The REIT trades as BDN on the NYSE, and shares were trading at $28.56 a share at midday on March 1. At that price, the offering, plus the over-allotment, would raise slightly less than $52.6 million, less costs of the underwriting.
Net proceeds will be used to repay borrowings under Brandywine's revolving credit facility, including amounts that were advanced from the facility to fund its repurchase of outstanding Series B preferred units. At the same time it announced the Citigroup underwriting agreement, Brandywine also redeems all of its nearly two million Series B preferred units in Brandywine Operating Partnership for an aggregate price of $93 million.
The Series B units had an aggregate stated value of $97.5 million, accrued distributions at 7.25% a year, and were convertible to common shares at a $28-per-share conversion rate. The redemption--or repurchase--was funded with borrowings from the revolving credit facility. Those borrowings will be repaid with the current sale of common shares and the approximately $50 million Brandywine raised by issuing two million shares of Series D cumulative redeemable shares in early February.

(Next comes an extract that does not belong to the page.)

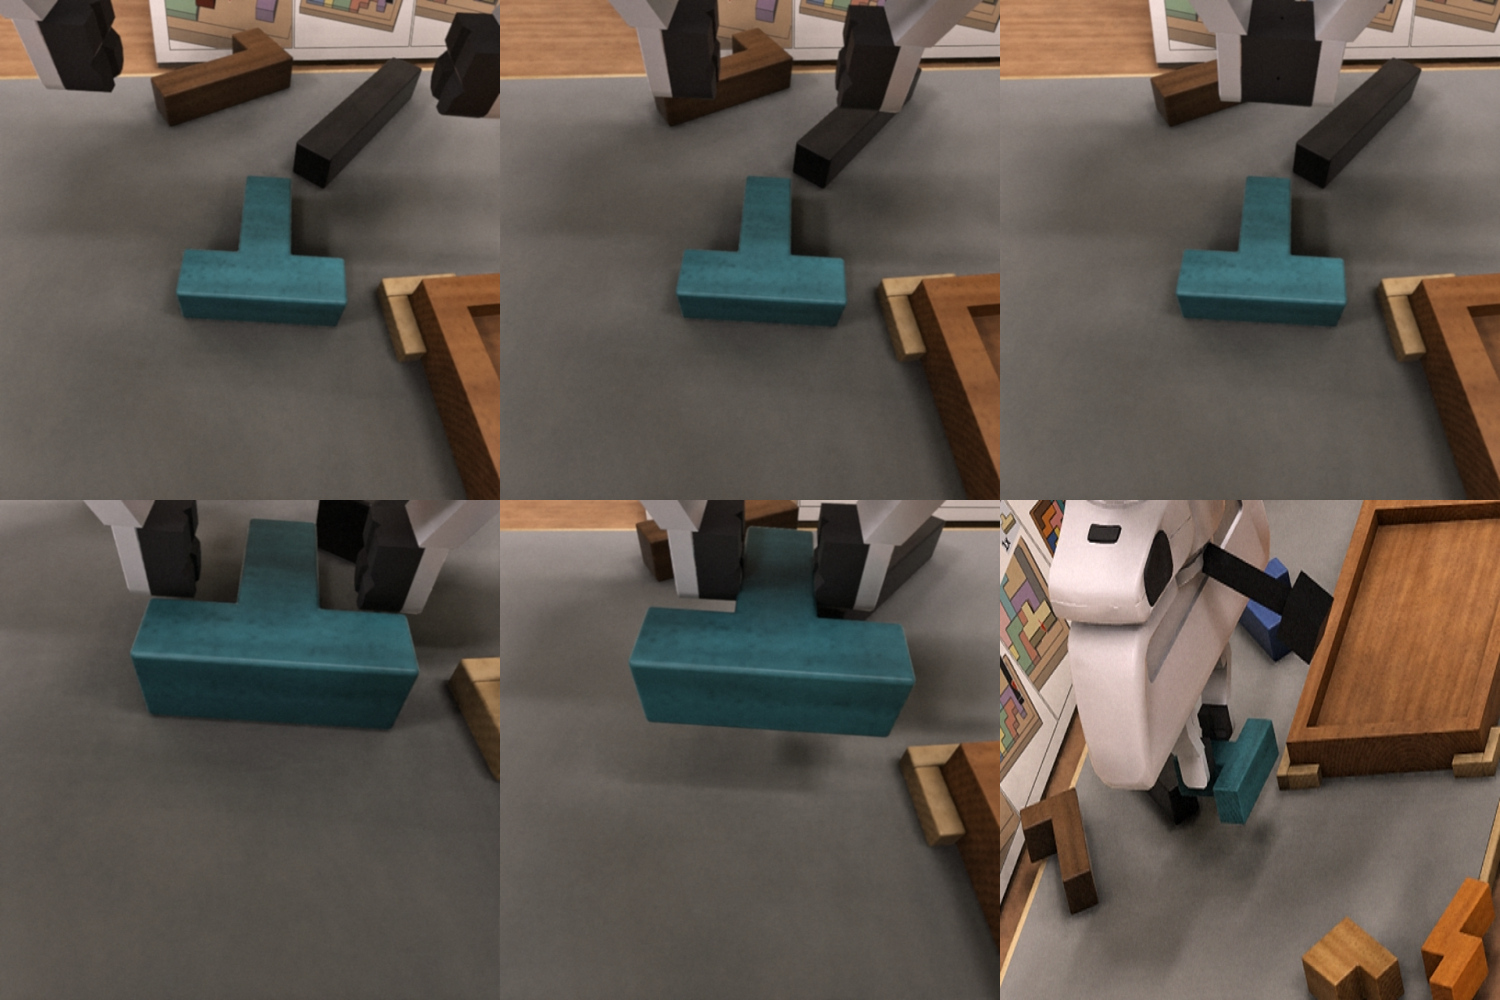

Gerard Sweeney, president and CEO, says the sale of common shares "represents the final step in financing the redemption of the majority of our convertible preferred securities." The series of transactions the REIT has executed over the past 90 days, Sweeney says, results in the replacement of convertible preferred shares totaling $202.2 million with "a balanced mix of common and perpetual preferred shares. Fixed charges," he notes, "will be substantially reduced. These steps have strengthened our balance sheet and put us in a stronger financial position to fund new acquisitions of office and industrial properties."